Hyper-In-Active

Sum Ergo Sum

No Guru, No Method, No Teacher

If you’re familiar with Van Morrison you know the song. It’s about finding someone to make the connection that obsoletes instruction, explanation and understanding. It’s about having all that’s needed to do it right now. No more hows and whys.

For some reason that song came to mind on my way home from my first evening with Shambhala Training. I’ve never sat on a floor listening to a “buddhist” teacher before. I had no special expectations. It was like, well…like I’d expected. Nothing special.

yes I know that everything and every moment IS special but I’m not there yet, be patient

She talked, we listened. She asked for questions, we hesitated.
I couldn’t stand hesitating for long so I spoke, as usual. When someone says – any questions? – I instantly have at least 10, and every answer will spawn 10 more. It’s like the minds Hydra. I restrained myself to a level that parallel socially adequate but it took some effort. Nothing special.
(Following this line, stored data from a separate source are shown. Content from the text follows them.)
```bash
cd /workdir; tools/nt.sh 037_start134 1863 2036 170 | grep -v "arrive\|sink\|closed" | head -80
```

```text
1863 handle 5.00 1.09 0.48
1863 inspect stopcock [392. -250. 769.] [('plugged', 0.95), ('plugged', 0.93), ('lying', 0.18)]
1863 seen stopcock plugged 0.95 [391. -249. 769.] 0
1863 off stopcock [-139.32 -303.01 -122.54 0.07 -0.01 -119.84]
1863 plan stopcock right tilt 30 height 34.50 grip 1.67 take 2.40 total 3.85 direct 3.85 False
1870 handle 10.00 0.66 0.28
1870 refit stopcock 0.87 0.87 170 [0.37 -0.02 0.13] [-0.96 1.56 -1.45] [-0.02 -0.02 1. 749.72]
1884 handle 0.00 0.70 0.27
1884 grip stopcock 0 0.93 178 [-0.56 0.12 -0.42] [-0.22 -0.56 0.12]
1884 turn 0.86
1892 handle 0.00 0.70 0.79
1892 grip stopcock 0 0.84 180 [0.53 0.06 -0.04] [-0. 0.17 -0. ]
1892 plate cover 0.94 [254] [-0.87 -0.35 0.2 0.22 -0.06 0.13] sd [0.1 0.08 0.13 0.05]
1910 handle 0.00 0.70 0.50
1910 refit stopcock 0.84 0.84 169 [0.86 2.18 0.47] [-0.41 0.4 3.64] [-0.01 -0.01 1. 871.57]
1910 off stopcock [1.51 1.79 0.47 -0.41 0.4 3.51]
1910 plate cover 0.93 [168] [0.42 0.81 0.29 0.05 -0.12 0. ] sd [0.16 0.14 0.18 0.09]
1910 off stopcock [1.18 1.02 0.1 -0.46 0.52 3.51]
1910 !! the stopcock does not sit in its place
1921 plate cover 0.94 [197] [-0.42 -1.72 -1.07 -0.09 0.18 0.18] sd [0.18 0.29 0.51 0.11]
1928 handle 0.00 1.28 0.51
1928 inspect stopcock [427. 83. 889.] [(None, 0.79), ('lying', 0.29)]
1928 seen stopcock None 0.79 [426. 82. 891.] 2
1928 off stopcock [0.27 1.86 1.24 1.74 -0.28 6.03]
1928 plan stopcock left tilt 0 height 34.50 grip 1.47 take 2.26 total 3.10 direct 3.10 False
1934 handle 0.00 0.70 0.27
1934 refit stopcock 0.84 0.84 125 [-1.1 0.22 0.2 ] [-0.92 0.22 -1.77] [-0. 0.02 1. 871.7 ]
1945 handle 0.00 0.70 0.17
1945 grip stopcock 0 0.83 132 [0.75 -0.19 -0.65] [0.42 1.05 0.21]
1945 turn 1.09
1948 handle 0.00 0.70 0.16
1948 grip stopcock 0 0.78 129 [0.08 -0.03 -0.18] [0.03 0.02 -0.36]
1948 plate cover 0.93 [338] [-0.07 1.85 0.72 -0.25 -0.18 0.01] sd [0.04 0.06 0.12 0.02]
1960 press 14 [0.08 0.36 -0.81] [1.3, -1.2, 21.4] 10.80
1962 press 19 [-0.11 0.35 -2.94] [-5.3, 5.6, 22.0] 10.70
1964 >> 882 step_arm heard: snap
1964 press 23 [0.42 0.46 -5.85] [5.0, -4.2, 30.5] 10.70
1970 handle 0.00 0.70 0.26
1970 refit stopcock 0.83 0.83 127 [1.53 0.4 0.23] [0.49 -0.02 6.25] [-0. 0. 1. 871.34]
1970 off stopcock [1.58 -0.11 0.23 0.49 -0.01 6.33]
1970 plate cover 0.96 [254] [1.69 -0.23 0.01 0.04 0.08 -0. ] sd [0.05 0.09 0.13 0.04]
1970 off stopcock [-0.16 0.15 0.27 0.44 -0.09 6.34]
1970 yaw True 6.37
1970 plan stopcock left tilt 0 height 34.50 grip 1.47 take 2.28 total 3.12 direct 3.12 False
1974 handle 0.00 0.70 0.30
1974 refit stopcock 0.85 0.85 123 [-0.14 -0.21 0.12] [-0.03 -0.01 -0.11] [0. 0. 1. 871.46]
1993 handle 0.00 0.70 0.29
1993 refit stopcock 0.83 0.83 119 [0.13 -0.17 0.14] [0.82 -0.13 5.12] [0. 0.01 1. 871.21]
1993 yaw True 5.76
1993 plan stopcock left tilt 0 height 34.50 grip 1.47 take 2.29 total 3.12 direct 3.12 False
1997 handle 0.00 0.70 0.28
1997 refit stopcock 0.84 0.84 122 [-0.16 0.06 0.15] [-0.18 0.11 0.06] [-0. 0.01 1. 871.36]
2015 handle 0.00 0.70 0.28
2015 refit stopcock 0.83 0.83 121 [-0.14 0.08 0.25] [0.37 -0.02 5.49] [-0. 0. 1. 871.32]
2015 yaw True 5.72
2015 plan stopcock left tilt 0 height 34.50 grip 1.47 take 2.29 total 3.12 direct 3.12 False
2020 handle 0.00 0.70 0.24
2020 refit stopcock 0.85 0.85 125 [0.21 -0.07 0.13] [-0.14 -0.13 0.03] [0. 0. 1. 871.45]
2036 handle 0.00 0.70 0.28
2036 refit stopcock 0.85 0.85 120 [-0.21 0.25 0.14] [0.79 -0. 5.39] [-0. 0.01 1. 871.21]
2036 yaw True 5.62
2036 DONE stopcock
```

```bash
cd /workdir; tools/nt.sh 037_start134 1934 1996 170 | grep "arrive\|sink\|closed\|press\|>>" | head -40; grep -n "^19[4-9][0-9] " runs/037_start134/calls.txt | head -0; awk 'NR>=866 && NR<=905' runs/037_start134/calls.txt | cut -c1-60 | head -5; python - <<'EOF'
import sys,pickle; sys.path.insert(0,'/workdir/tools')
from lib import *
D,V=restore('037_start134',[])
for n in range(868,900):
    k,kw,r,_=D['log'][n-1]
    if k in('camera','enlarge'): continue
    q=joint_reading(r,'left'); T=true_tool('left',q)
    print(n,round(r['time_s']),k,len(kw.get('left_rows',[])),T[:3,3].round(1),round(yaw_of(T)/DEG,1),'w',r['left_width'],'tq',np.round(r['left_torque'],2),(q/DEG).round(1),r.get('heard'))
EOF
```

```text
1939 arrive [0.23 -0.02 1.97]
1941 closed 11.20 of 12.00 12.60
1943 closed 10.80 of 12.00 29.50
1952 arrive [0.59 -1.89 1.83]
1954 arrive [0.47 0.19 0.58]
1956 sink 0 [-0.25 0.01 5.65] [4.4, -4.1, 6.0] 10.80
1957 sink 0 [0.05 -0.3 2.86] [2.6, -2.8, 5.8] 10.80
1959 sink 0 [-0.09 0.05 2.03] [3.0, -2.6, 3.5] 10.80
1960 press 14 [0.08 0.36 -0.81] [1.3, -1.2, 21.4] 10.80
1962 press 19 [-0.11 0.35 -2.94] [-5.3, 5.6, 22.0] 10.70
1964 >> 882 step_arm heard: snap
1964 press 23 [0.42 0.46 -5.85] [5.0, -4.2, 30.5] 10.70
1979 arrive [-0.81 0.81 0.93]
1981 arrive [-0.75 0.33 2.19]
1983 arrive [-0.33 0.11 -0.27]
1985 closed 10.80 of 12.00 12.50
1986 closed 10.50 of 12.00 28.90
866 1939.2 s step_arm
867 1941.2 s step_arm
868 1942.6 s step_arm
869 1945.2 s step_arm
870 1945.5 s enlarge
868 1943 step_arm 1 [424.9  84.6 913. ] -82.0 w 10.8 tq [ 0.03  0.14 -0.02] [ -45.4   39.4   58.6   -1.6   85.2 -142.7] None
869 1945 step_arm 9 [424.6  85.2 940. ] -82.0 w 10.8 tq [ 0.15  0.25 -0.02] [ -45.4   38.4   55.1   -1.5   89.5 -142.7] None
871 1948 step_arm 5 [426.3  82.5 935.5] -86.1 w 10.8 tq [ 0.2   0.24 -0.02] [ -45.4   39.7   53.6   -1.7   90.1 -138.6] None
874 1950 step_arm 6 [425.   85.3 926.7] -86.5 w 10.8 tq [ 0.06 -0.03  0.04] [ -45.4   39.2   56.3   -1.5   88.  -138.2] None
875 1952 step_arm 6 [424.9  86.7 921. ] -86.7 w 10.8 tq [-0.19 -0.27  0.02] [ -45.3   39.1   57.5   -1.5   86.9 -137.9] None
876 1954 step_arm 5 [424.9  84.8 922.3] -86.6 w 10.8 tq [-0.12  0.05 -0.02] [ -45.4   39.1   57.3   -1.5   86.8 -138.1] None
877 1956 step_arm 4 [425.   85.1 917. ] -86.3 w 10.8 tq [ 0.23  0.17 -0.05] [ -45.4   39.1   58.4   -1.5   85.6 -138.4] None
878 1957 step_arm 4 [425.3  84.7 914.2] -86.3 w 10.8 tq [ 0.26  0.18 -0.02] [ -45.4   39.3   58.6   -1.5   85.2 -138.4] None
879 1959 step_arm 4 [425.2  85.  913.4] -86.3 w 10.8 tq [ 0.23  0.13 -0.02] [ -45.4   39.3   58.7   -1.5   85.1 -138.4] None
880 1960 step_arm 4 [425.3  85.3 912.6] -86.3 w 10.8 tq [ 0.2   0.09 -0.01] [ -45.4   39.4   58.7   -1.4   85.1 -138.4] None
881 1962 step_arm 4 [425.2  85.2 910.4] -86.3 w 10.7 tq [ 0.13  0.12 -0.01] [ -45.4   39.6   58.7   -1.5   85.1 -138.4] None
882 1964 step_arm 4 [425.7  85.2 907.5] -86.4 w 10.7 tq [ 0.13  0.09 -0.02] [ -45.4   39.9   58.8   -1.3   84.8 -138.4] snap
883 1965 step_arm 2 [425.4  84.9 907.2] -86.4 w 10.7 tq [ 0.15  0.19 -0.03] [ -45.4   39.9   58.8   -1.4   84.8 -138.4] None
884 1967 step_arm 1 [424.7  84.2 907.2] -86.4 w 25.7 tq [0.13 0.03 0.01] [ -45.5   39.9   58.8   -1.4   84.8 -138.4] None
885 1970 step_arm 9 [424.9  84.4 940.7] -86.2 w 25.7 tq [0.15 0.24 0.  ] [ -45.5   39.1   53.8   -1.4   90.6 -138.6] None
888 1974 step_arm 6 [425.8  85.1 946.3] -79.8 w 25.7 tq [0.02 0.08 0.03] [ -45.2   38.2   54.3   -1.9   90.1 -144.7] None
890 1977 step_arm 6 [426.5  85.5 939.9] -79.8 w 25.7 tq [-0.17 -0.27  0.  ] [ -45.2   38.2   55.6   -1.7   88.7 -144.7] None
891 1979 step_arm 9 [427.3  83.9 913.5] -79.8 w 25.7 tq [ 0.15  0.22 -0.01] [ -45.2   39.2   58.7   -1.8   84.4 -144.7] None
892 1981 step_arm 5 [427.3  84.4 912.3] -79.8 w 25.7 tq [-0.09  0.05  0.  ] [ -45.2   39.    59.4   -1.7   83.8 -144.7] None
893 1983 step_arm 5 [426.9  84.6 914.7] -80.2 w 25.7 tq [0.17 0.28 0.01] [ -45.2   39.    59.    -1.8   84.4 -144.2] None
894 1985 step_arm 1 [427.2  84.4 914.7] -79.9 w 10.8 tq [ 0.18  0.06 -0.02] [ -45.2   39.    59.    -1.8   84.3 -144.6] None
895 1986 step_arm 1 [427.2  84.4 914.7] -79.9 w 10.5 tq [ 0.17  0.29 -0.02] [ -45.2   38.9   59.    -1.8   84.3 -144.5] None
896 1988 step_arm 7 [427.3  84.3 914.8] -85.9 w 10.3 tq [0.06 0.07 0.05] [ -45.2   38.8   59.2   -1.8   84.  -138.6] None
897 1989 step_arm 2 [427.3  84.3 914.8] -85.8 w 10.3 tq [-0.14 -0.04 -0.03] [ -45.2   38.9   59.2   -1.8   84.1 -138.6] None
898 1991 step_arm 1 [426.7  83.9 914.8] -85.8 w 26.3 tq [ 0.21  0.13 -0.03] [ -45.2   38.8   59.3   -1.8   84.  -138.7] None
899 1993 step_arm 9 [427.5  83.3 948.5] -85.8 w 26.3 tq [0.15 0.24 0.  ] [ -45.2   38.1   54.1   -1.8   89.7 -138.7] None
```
If I sit down with a teacher there’s always the risk of an intellectual Indianapolis 500 death race. I can feel it here too. I have no idea how others prepared for this meeting. I’ve read Trungpa’s book on Shambhala Worriorship as well as Spiritual Materialism and on top of that a handful of scientific papers on meditation. Not to mention Osho Talks and loads of stuff on YouTube. I enjoy doing that. I have no TV, I hardly read newspapers and I don’t find reading novels that exciting. What’s a man supposed to do?

yes I know that hes supposed to sit his ass down and start counting. I’m working hard on my CCr, be gentle

So anyways…ehhhh, where was I…oh, right…no guru…hmmm. Maybe it’s like this; I don’t need someone explaining what this is all about. I need someone to hold me down long enough for the answers to unfold the way they should. That is, in my own body/mind as a result of practice. Maybe that’s as compilcated as it gets? Don’t even has to be a guru of any sort. Better be an intimidating knucklehead  saying – Sit down or I’ll meditated you down in this here singing bowl. I’d like one of those scary old Zen Masters who answered chatty know-it-alls with a 2×4 over the head. Maybe not, but you get the picture.
Of course loving kindness would do the job even better, but the loving kind is usually prone to give in to talking, even if it’s rather mindless.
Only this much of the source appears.